Пройдясь по рынку, Мартинес отмечает, что архитектура нового здания впечатляет. ”Тут больше света, тут чище и красивее. Но здесь существуют другие существенные аспекты, которые не зависят от того, красивое место или нет. Например, кто получит от этого процесса прибыль, а кто больше потеряет? Мне кажется, что проиграют именно жители окраин. Сейчас я живу в Мустамяэ и на местном рынке встретил несколько знакомых продавцов отсюда. Люди, которые раньше жили в Каламая, переезжают из-за слишком высокой аренды. Происходящее здесь иллюстрирует происходящие в городе процессы в целом”, — говорит эксперт.

”Центр стал для некоторых людей слишком дорогим, особенно для пожилых и менее успешных. Новые арендаторы Каламая — это, скорее, представители среднего класса, бизнесмены, успешные молодые эстонцы…Говоря о рынке Балтийского вокзала нельзя мыслить в категориях ”хорошо-плохо”. Происходящее здесь — процесс, где кто-то выиграет, а что-то уйдет безвозвратно”.

”Центр города становится все более коммерческим и стандартным. Здесь появляется все больше Rimi, Selver, Chopsticks….Но кому хотелось бы жить в большом торговом центре? Условия нового рынка однозначно лучше, но он потерял большую часть самобытности. Стало меньше открытий. Если раньше ты мог бродить по рынку и постоянно находить что-то новое, то теперь приходишь сюда, уже зная, чего хочешь”, — продолжает Мартинес.

”На старом рынке был прилавок, где можно было купить продукты — например, йогурты — с истекающим сроком реализации, но еще вполне пригодные для употребления. Сюда могли прийти более маргинализированные люди, которые не могут позволить себе ходить в Selver и Rimi. Не стоит списывать со счетов и социальный аспект — эти люди находили тут общение, солидарность. Не говорящие на эстонском языке люди могли работать тут и встречаться с теми, кто находится в таком же положении”.

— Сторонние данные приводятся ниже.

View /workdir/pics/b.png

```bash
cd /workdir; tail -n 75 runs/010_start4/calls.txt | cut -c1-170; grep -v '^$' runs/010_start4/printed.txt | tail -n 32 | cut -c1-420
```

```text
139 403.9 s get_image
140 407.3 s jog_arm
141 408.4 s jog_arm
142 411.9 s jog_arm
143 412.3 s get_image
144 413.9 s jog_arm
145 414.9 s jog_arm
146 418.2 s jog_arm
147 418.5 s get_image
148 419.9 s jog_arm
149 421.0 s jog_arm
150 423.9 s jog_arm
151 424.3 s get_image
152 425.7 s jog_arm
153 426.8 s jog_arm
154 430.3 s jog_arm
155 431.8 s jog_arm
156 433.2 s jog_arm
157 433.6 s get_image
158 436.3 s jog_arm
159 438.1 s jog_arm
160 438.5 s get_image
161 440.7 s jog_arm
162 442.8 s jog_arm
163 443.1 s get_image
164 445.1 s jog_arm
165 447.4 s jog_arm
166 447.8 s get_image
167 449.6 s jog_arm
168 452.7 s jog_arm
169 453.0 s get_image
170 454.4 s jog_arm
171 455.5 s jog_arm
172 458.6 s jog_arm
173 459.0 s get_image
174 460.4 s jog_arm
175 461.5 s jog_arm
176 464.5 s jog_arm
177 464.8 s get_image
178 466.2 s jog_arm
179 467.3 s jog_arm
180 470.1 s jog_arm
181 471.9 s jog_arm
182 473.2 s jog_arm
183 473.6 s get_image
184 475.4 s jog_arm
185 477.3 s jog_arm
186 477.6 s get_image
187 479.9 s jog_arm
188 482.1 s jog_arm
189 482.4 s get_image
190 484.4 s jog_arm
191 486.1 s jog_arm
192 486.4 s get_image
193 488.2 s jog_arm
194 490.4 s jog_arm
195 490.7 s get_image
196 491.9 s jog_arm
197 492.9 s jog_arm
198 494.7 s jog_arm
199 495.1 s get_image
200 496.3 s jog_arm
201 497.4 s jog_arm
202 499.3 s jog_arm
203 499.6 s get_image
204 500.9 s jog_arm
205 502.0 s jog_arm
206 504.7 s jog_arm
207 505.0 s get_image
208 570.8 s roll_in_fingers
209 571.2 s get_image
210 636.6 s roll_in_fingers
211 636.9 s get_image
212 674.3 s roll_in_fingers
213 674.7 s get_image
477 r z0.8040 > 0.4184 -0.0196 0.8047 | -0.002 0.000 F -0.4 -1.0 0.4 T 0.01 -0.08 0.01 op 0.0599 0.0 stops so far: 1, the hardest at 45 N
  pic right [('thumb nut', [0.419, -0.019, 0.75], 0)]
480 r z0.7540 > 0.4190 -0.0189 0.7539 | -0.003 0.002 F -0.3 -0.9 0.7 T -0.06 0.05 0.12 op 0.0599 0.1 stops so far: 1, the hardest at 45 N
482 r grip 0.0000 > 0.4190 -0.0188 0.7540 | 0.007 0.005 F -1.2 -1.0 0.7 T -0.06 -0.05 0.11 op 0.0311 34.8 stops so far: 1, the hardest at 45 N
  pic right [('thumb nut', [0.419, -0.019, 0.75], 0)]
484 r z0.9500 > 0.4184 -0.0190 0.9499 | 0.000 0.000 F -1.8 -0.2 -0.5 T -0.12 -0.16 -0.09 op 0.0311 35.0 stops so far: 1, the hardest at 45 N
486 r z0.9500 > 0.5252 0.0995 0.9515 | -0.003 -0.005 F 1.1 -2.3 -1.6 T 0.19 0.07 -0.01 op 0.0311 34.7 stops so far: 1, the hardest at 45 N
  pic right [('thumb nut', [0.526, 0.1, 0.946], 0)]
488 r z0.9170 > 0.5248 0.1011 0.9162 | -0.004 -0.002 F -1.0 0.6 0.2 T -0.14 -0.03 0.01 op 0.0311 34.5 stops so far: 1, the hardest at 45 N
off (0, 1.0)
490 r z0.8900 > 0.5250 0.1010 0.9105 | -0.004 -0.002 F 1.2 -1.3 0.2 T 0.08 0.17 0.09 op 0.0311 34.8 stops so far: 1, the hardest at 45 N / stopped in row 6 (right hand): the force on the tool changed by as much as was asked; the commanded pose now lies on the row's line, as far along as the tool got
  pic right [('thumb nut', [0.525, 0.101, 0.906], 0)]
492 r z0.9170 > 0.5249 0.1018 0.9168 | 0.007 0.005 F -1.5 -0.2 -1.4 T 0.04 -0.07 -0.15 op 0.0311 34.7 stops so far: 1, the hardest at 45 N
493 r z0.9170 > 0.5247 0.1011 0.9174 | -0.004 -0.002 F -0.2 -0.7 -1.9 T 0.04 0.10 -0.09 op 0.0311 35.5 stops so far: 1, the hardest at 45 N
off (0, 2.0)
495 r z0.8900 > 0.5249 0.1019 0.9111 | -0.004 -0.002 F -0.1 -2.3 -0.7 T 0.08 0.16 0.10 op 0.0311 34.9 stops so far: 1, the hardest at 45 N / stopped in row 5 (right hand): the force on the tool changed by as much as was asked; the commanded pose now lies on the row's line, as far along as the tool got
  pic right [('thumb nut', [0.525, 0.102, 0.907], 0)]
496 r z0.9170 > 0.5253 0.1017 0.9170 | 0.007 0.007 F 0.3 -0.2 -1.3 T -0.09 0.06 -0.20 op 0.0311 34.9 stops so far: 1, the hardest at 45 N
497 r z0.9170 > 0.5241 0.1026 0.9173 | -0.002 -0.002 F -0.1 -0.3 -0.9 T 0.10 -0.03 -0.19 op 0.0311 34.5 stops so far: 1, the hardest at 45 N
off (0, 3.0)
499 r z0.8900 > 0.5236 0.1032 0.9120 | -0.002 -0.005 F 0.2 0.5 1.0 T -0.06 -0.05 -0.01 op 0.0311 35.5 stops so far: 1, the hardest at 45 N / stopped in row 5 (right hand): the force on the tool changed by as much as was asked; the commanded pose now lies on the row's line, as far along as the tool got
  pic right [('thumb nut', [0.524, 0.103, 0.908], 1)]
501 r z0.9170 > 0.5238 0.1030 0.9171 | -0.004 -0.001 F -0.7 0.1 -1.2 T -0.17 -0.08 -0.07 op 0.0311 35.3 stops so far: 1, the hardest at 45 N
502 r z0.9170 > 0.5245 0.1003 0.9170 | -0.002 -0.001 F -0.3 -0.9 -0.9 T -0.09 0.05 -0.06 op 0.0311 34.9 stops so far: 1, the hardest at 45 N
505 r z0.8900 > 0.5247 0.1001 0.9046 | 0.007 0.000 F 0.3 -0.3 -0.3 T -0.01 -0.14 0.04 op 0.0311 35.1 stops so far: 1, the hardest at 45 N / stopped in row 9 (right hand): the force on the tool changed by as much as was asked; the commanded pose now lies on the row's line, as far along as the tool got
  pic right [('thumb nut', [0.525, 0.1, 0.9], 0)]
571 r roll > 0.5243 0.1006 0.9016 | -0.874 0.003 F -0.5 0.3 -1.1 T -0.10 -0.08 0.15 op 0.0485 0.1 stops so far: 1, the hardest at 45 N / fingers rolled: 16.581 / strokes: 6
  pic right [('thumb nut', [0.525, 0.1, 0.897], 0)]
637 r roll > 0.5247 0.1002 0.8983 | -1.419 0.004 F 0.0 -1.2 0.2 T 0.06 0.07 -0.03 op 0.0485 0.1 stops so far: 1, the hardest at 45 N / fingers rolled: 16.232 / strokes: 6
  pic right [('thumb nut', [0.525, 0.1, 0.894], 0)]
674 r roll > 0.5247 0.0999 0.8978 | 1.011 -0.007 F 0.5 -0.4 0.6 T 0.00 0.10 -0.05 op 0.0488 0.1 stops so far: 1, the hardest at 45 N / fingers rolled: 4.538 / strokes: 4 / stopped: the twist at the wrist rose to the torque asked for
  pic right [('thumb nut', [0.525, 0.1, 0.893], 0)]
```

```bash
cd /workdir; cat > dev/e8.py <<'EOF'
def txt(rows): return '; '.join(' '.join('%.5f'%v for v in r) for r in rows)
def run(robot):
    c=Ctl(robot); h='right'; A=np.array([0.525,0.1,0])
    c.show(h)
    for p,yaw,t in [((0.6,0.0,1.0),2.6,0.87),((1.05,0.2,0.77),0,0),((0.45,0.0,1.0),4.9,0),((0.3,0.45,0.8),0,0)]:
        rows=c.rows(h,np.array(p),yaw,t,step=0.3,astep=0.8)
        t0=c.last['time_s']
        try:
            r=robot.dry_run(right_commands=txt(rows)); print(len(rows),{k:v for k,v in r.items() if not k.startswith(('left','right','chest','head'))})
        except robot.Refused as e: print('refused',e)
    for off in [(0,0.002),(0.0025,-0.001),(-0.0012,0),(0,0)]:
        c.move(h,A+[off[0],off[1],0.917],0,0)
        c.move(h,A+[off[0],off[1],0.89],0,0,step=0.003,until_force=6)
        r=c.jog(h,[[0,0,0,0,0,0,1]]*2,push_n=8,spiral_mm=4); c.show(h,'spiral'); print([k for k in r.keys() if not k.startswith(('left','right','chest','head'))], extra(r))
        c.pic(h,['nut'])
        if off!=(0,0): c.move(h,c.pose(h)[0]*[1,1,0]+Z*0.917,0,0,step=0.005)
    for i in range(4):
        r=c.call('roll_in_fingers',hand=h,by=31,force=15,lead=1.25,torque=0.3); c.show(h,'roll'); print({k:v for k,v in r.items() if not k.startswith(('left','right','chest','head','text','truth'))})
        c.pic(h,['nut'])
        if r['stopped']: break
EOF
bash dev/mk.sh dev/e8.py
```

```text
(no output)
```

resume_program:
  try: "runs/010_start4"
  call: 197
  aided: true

”Те, кто проиграли, — не видны в обществе. Они не имеют голоса, не выступают на телевидении, не дают интервью газетам. Рынок — это также социальное место, не только место для покупок и продаж”, — подчеркивает мужчина.

Он отмечает, что люди шли торговать на старый рынок из-за маленькой пенсии или необходимости трудиться на нескольких работах. Каждый мог продавать тут собранные в своем саду ягоды или маринованные домашние огурчики. ”Это тоже составляло часть идентитета этого места. Не удивительно, что старый рынок советовали туристам, к примеру, The Guardian и The Mirror”.

Испанец отмечает, что, принимая во внимания новую клиентуру, продавцам пришлось пересмотреть ассортимент. ”Они уже не предлагают те же товары по тем же ценам”, — сетует Мартинес.